Then, as now, astronomy was besieged by “paradoxers,” proponents of fringe or crackpot ideas. One proposed a telescope with ninety-one lenses in series as an alternative to a telescope with a smaller number of lenses of larger aperture. The British in this period were similarly plagued but in perhaps a gentler way. For example, an obituary in the Monthly Notices of the Royal Astronomical Society (59:226) of Henry Perigal informs us that the deceased had celebrated his ninety-fourth birthday by becoming a member of the Royal Institution, but was elected a Fellow of the Royal Astronomical Society in 1850. However, “our publications contain nothing from his pen.” The obituary describes “the remarkable way in which the charm of Mr. Perigal’s personality won him a place which might have seemed impossible of attainment for a man of his views; for there is no masking the fact that he was a paradoxer pure and simple, his main conviction being that the Moon did not rotate, and his main astronomical aim in life being to convince others, and especially young men not hardened in the opposite belief, of their grave error. To this end he made diagrams, constructed models, and wrote poems; bearing with heroic cheerfulness the continued disappointment of finding none of them of any avail. He has, however, done excellent work apart from this unfortunate misunderstanding.”
The number of American astronomers in this period was very small. The by-laws of the Astronomical and Astrophysical Society of America state that a quorum is constituted by twenty members. By the year 1900 only nine doctorates had been granted in astronomy in America. In that year there were four astronomical doctorates: two from Columbia University for G. N. Bauer and Carolyn Furness; one from the University of Chicago for Forest Ray Moulton; and one from Princeton University for Henry Norris Russell.
Some idea of what was considered important scientific work in this period can be garnered from the prizes that were awarded. E. E. Barnard received the Gold Medal of the Royal Astronomical Society in part for his discovery of the Jovian moon Jupiter 5 and for his astronomical photography with a portrait lens. His steamer, however, was caught in an Atlantic storm, and he did not arrive in time for the celebration ceremony. He is described as requiring several days to recover from the storm, whereupon the RAS hospitably gave a second dinner for him. Barnard’s lecture seems to have been spectacular and made full use of that recently improved audio-visual aid, the lantern slide projector.
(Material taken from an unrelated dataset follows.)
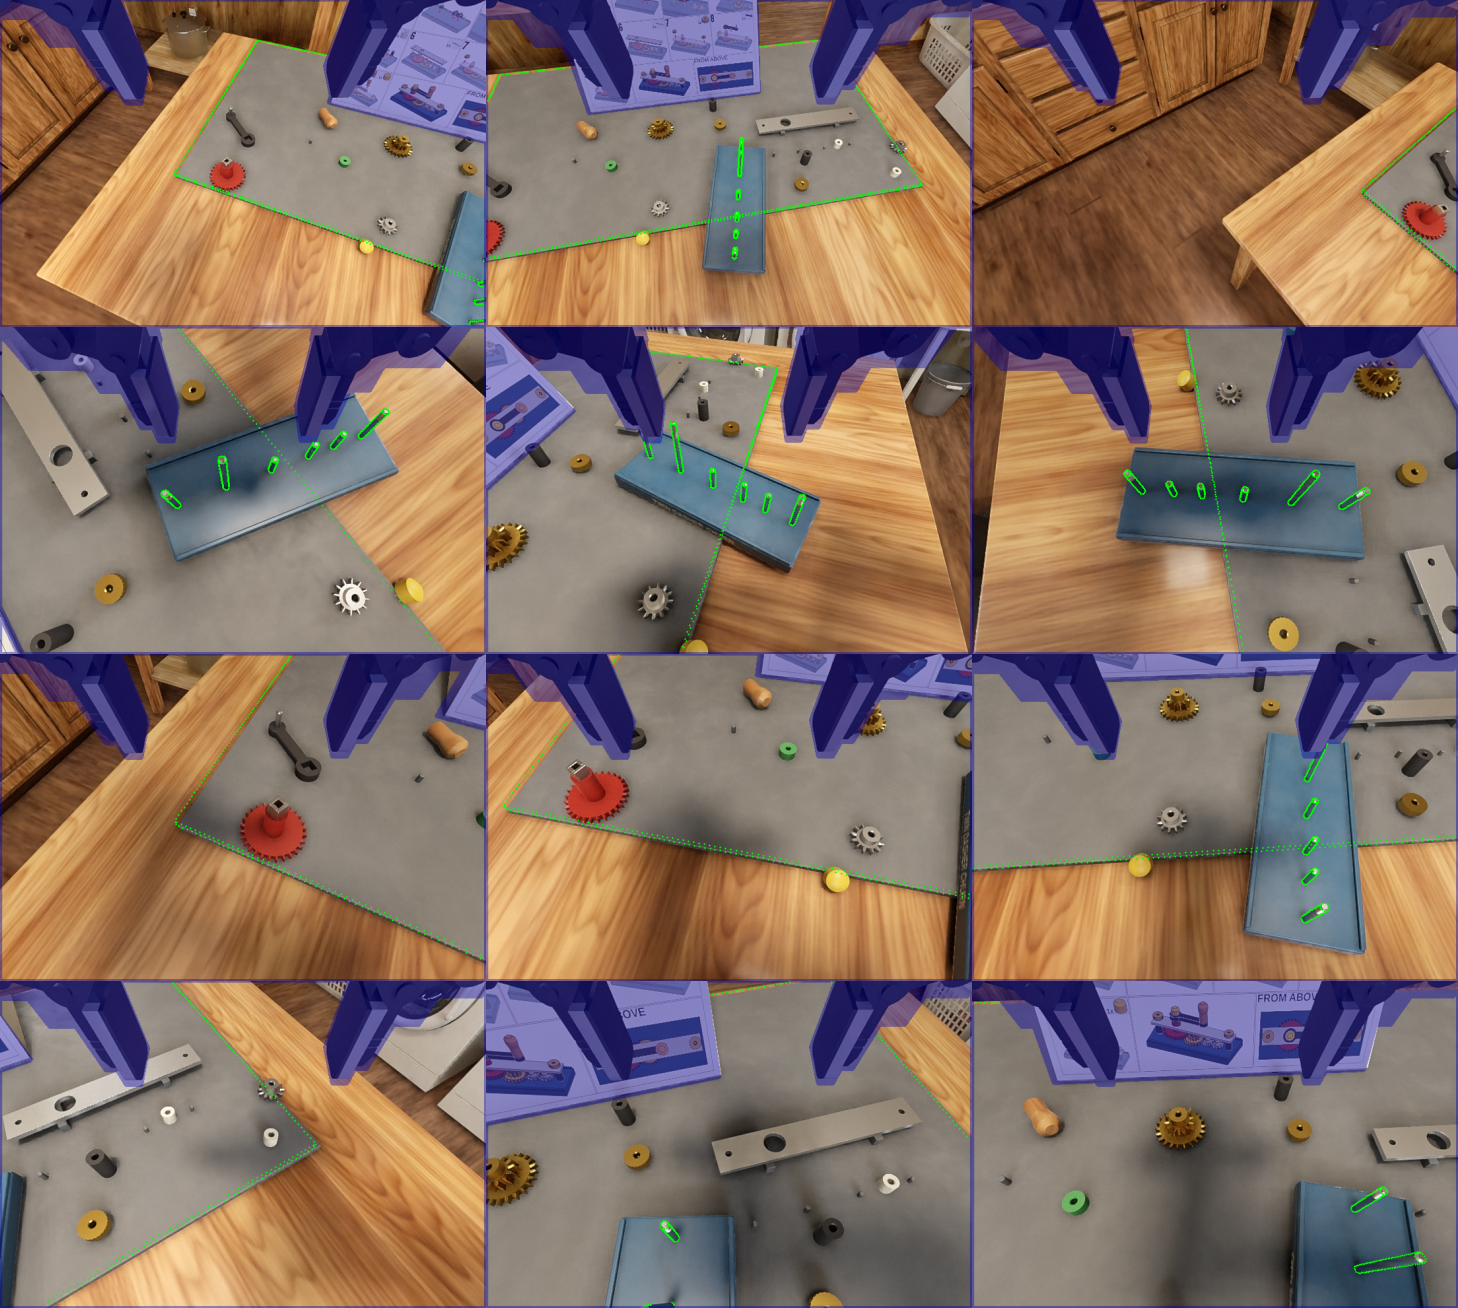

In his discussion of his photograph of the region of the Milky Way near Theta Ophiuchus he concluded that “the entire groundwork of the Milky Way … has a substratum of nebulous matter.” (Meanwhile H. K. Palmer reported no nebulosity in photographs of the globular cluster M13.) Barnard, who was a superb visual observer, expressed considerable doubts about Percival Lowell’s view of an inhabited and canal-infested Mars. In his thanks to Barnard for his lecture, the president of the Royal Astronomical Society, Sir Robert Ball, voiced concern that henceforth he “should regard the canals in Mars with some suspicion, nay, even the seas [of Mars, the dark areas] had partly fallen under a ban. Perhaps the lecturer’s recent experiences on the Atlantic might explain something of this mistrust.” Lowell’s views were not then in favor in England, as another notice in Observatory indicated. In response to an inquiry on which books had most pleased and interested him in 1896, Professor Norman Lockyer replied, “Mars by Percival Lowell, Sentimental Tommy by J. M. Barrie. (No Time for Reading Seriously).”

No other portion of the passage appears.